My brother teaches at UIUC; and so somehow I am reading UPMC as "University of Pennsylvania, Minneapolis-Champaign."
you would be very methodical, efficient and polite should you decide to snap in a measured kind of way
I see Columbo coming back with one more question about the treadmill.
My family likes to say that as you come over the Fort Pitt Bridge, you should be greeted by a sign that says "Welcome to Pittsburgh, a wholly owned subsidiary of the Un/versity of P/ttsburgh M/dical C/nter."
Congrats LB and Oops PhD. Darn, that transplant still hurts ... especially when I sit down ... and the rejection ... Yikes !!
75 gets it right. Some might quibble with Pittsburgh's strategy to have its four or five largest property-owners and employers be tax-exempt non-profit institutions, but I say that the comically low tax revenues and the annual threats to slash bus service before being bailed out by the PA government are worth it.

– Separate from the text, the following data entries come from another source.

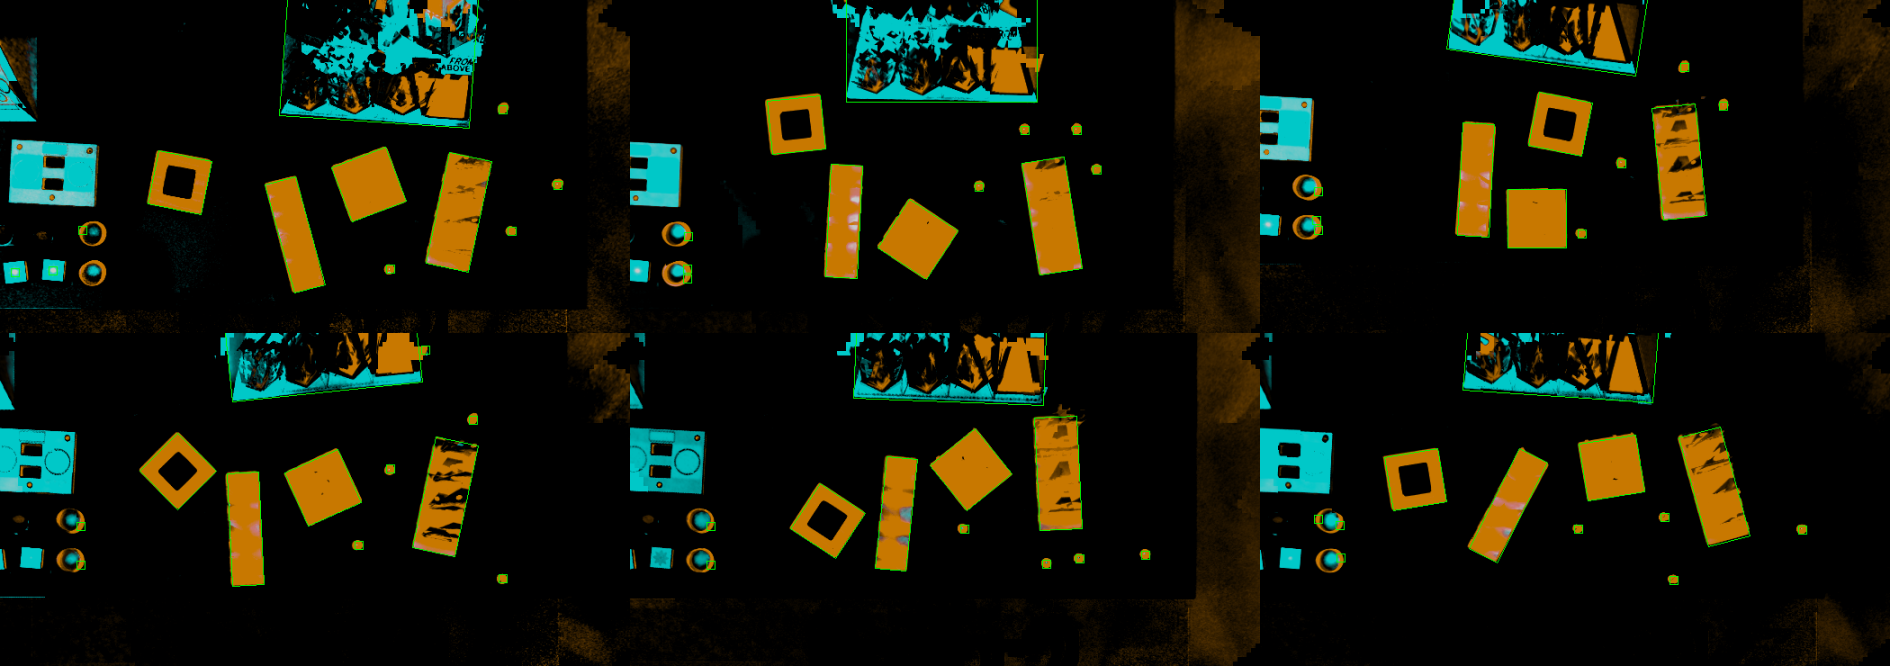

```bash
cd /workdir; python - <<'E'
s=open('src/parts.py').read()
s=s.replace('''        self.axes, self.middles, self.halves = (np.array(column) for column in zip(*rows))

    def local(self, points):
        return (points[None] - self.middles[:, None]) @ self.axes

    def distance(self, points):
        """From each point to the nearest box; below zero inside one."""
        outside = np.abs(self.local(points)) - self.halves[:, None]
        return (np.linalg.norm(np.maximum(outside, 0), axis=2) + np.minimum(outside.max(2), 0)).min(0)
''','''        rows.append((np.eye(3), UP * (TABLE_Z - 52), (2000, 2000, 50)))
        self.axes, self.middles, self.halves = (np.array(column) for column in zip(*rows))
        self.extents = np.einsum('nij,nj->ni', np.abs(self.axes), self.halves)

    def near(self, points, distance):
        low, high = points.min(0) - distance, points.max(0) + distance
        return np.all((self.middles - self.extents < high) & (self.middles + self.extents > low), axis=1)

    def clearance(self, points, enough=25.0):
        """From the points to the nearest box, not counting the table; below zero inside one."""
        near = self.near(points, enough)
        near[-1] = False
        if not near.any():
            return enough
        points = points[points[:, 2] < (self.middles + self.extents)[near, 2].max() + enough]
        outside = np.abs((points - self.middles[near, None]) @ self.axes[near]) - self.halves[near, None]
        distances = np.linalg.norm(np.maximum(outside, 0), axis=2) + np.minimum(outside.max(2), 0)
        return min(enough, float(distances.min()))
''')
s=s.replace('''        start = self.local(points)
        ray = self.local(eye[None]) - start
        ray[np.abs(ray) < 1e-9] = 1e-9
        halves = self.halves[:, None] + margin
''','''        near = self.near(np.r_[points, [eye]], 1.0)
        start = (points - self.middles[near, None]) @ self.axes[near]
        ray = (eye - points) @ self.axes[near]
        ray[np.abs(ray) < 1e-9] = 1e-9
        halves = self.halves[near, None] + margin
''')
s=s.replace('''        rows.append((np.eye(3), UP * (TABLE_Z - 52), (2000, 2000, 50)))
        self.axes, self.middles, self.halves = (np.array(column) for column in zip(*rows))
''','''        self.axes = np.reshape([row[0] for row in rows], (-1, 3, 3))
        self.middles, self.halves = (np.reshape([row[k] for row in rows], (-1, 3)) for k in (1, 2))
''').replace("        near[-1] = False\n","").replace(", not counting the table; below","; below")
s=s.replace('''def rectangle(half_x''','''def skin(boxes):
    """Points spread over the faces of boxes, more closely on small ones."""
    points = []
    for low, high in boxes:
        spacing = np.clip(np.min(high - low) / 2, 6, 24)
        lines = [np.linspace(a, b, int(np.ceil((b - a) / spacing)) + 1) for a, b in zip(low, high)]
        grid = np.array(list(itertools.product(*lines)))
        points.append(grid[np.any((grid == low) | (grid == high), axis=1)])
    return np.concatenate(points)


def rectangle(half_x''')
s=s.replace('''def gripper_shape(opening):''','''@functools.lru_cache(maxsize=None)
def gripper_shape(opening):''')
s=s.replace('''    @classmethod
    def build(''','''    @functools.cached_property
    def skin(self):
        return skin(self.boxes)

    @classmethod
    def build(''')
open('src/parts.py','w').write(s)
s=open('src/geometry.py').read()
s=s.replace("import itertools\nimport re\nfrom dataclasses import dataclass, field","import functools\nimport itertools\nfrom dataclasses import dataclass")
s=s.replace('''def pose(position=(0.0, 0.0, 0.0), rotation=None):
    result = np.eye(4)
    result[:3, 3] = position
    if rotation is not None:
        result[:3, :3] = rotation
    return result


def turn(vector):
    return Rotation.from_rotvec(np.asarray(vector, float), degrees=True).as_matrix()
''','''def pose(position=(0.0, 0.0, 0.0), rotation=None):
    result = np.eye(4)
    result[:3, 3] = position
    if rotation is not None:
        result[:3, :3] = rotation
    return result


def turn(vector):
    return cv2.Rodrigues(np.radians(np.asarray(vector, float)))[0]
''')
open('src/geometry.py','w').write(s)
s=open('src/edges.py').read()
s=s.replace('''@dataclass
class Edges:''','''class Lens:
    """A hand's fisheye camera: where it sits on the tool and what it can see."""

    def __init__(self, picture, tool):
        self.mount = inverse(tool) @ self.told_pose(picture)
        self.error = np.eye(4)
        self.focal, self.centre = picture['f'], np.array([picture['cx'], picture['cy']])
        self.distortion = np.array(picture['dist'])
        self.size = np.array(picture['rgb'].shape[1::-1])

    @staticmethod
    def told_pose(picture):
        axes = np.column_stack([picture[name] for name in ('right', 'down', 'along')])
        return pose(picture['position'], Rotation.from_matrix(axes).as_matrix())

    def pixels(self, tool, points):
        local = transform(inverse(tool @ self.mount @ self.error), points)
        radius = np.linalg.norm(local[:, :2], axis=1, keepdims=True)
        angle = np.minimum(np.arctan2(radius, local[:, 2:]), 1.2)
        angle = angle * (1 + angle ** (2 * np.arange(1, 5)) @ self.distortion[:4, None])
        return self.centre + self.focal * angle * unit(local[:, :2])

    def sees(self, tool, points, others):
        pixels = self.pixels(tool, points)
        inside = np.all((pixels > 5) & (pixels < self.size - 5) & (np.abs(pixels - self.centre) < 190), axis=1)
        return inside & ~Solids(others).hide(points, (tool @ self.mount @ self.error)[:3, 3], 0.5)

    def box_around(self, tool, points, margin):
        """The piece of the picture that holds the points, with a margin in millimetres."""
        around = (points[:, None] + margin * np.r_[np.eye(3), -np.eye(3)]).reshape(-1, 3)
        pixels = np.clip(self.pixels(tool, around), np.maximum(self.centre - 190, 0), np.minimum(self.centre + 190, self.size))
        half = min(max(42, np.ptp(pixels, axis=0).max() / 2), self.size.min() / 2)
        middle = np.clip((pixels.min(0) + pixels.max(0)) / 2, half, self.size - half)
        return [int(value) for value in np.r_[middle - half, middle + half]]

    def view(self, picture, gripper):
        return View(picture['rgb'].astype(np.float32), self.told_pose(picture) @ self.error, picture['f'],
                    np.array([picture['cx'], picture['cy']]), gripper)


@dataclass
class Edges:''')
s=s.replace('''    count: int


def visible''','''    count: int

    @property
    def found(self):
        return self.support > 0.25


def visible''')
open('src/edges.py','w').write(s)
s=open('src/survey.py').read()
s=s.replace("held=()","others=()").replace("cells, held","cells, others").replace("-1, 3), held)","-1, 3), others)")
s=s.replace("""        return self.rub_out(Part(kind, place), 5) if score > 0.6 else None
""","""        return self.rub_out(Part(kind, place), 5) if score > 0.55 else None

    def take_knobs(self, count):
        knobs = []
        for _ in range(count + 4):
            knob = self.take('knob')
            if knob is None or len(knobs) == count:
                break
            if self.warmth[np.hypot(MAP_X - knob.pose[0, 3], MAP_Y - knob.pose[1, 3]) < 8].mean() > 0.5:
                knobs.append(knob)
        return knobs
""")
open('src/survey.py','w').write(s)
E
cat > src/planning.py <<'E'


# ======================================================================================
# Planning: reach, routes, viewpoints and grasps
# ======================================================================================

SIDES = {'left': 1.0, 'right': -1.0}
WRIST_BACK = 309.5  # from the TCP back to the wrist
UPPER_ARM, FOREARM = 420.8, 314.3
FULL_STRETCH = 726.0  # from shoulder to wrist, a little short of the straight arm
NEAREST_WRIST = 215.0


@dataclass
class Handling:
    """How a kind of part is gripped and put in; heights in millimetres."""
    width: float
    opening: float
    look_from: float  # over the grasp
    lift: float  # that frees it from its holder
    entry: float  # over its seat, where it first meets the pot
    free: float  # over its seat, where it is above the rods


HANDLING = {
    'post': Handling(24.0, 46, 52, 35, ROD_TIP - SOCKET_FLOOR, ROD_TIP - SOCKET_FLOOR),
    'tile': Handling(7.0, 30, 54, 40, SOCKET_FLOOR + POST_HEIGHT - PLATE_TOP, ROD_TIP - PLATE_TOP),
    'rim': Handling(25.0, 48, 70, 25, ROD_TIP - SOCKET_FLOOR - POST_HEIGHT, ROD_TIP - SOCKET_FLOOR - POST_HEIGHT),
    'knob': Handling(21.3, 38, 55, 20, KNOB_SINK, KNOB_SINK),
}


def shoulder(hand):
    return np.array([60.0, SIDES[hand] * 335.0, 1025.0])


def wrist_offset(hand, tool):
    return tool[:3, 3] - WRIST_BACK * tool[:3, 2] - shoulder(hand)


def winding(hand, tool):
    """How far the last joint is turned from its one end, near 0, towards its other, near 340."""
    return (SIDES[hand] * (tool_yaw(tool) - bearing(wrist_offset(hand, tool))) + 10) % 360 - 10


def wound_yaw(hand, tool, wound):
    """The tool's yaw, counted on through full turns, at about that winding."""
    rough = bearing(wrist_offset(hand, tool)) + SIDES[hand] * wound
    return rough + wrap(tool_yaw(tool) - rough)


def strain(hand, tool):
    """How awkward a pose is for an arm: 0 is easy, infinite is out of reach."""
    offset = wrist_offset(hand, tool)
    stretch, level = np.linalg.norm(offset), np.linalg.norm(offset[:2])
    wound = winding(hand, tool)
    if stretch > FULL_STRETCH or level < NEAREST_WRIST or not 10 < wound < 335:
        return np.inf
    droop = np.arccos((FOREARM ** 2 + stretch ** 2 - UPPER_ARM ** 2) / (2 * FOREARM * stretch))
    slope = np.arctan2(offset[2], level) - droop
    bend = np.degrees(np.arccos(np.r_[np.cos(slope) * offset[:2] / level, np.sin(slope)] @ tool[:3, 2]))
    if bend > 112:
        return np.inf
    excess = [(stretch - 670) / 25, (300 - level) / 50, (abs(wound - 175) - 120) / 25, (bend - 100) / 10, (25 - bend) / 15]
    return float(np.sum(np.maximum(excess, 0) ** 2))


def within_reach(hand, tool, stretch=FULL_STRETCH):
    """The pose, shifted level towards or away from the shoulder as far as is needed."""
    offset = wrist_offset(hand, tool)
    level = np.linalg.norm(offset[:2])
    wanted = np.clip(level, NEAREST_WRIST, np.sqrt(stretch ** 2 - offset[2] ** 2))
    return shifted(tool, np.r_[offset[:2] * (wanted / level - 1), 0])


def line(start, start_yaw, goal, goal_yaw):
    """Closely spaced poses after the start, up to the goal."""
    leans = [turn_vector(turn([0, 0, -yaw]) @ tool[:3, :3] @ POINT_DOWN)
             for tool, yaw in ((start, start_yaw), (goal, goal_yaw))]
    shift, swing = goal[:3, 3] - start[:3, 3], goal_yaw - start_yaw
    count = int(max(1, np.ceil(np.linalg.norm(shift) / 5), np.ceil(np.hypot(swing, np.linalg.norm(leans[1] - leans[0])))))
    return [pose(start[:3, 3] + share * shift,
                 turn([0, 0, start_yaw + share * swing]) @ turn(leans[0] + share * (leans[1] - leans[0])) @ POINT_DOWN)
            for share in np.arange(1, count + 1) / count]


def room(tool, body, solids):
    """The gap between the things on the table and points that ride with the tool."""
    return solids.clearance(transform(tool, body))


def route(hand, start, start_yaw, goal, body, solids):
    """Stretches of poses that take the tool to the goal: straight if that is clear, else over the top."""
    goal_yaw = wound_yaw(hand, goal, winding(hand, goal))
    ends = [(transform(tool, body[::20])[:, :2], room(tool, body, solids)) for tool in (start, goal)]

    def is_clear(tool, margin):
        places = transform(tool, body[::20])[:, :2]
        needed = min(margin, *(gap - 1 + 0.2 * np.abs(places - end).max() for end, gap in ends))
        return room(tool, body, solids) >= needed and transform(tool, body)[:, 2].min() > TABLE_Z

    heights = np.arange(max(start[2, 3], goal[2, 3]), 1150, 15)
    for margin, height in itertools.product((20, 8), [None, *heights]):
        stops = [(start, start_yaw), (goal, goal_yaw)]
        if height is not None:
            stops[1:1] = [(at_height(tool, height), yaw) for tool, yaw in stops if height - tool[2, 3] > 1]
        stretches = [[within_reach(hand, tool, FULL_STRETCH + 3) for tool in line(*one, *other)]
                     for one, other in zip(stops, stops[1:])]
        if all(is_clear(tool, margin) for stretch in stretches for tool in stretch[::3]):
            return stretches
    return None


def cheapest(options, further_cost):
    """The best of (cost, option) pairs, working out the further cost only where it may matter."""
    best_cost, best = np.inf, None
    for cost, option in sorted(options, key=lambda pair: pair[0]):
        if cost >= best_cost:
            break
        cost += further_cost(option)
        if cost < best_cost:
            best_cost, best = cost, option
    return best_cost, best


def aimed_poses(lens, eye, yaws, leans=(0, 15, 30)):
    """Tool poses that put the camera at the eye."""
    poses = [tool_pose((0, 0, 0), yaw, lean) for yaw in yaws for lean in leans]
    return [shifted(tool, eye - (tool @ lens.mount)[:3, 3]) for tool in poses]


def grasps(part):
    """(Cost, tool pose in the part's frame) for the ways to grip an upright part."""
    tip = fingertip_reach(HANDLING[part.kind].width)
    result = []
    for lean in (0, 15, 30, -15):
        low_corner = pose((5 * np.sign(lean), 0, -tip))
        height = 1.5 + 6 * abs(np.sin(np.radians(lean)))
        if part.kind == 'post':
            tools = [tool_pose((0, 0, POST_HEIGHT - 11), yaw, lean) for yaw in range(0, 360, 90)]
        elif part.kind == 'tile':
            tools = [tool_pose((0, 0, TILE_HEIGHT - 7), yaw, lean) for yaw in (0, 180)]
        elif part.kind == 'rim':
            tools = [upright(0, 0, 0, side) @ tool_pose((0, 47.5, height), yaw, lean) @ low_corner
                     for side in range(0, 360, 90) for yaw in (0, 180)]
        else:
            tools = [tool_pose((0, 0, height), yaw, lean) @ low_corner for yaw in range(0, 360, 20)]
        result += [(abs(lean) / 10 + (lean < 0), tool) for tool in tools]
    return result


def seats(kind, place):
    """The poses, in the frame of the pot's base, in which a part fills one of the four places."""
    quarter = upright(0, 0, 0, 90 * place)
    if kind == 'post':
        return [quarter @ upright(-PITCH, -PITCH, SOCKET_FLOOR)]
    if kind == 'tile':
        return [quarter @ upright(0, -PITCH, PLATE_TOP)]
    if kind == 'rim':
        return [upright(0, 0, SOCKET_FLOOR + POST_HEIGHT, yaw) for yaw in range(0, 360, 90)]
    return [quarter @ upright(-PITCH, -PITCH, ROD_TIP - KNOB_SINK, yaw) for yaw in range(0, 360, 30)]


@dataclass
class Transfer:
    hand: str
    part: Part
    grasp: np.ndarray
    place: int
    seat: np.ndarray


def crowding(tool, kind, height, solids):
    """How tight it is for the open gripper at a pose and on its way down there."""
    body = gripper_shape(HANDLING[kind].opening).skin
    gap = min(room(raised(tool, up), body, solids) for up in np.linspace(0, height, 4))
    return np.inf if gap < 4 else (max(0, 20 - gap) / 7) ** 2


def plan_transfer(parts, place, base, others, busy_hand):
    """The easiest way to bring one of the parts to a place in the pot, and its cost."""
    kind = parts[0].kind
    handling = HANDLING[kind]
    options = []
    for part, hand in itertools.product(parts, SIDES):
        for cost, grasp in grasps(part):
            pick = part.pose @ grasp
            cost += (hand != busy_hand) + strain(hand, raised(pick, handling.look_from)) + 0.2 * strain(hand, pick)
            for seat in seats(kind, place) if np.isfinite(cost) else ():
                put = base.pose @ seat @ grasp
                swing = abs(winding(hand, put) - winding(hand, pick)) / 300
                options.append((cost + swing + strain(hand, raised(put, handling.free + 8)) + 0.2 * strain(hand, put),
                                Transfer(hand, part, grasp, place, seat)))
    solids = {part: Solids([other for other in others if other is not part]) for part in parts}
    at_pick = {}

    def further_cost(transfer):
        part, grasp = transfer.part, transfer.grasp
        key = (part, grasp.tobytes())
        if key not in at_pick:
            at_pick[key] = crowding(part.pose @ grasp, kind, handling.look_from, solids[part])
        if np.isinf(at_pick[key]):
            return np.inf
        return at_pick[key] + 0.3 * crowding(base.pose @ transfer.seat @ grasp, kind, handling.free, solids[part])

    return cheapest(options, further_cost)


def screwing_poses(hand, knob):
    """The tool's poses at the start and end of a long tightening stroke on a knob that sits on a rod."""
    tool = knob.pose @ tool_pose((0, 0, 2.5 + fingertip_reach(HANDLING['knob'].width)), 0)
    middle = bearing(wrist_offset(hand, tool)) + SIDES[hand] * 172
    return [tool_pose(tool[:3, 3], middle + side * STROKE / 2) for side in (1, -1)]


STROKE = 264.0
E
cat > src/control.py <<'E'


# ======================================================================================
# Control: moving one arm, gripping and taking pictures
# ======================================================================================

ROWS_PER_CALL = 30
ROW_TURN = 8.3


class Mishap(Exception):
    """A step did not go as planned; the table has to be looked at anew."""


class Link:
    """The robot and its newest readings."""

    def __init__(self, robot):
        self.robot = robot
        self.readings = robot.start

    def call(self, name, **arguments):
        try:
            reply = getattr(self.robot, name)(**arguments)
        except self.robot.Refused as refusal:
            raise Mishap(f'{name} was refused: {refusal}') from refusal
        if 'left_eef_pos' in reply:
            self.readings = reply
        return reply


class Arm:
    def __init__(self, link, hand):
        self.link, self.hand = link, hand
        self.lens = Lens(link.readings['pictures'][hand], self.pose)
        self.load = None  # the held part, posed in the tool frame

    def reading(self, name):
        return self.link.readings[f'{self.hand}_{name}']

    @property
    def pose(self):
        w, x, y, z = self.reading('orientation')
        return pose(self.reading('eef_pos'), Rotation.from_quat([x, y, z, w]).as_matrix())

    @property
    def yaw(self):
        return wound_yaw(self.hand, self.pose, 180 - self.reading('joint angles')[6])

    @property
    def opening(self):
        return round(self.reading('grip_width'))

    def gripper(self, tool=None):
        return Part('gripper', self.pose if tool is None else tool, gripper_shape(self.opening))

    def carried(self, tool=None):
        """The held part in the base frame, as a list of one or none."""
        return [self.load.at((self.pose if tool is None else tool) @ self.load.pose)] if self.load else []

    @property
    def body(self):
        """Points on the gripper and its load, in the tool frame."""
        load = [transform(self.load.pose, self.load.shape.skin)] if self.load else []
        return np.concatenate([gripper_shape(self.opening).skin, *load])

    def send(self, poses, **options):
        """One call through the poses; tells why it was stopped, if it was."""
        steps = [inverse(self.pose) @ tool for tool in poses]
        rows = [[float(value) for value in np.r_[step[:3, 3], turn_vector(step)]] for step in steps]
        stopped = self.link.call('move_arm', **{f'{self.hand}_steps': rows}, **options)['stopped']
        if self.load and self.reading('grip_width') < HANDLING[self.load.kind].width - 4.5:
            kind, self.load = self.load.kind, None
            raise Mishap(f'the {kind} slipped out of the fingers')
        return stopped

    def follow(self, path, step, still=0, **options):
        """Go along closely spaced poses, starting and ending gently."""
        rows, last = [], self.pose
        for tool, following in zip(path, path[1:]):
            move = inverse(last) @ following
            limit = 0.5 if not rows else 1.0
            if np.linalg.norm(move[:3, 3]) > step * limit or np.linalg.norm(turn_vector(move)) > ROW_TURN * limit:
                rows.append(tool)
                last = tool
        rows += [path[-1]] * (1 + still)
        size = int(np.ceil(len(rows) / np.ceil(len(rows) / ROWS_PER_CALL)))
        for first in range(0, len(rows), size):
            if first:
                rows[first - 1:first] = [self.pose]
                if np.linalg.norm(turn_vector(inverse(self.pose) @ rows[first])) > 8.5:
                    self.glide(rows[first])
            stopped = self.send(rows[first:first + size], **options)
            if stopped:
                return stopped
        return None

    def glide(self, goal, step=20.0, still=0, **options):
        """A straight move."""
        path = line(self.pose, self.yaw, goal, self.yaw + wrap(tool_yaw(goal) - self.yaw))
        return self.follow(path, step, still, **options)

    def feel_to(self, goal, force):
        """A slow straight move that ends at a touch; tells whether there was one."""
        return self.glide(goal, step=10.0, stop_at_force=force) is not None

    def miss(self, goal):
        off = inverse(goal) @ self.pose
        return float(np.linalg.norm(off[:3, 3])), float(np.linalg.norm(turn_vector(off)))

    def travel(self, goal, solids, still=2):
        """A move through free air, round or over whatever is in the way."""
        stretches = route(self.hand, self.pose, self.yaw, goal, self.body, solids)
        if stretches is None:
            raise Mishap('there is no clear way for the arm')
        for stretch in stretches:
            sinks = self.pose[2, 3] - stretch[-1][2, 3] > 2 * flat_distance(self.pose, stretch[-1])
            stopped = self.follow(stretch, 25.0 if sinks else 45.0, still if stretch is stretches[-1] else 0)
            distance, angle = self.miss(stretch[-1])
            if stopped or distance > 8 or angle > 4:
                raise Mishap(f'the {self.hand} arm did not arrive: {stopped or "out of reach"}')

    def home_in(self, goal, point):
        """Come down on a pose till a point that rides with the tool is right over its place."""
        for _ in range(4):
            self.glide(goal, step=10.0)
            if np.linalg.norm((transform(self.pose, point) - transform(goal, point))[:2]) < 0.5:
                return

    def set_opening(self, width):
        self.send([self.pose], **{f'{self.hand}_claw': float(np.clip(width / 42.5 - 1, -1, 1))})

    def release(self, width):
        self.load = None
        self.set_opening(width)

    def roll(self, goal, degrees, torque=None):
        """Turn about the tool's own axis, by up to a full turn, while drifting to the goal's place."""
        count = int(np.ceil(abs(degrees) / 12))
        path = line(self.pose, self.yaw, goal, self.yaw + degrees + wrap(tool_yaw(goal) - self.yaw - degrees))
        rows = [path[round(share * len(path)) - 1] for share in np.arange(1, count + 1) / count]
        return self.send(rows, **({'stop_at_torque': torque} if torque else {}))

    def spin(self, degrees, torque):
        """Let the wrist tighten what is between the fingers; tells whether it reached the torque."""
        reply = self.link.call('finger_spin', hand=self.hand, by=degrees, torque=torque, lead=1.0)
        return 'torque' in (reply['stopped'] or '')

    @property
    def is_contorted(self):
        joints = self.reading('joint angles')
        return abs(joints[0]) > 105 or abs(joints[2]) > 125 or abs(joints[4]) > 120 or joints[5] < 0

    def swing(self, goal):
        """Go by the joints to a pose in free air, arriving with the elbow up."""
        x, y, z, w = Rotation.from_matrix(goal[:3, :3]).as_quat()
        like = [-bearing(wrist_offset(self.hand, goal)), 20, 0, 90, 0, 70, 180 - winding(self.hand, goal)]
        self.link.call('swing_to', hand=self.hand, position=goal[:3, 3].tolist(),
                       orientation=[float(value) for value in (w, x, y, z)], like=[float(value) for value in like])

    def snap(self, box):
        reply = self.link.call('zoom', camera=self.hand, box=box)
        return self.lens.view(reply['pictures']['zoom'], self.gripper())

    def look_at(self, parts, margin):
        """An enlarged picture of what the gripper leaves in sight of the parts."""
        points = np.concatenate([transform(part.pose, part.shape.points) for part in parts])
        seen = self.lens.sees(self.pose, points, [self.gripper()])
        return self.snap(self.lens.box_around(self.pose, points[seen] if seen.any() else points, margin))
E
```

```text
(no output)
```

I can't read this thread without thinking of what Richard Florida had to say about the place.
I hadn't read the Florida piece before, but it seems pretty much on the mark to me (including the more hopeful bits). That said, despite being an erstwhile and not very successful urban hipster, I moved to Pittsburgh because it seemed like a good place to raise a family. So far, it hasn't disappointed.
The best I could do would be cat scans.
Best of luck. You belong in the SG's office, LB, but if it takes a couple of stops before you finally realize it -- and a change of administrations -- we citizens will muddle through.
80: That's because your kids have the schools all to themselves.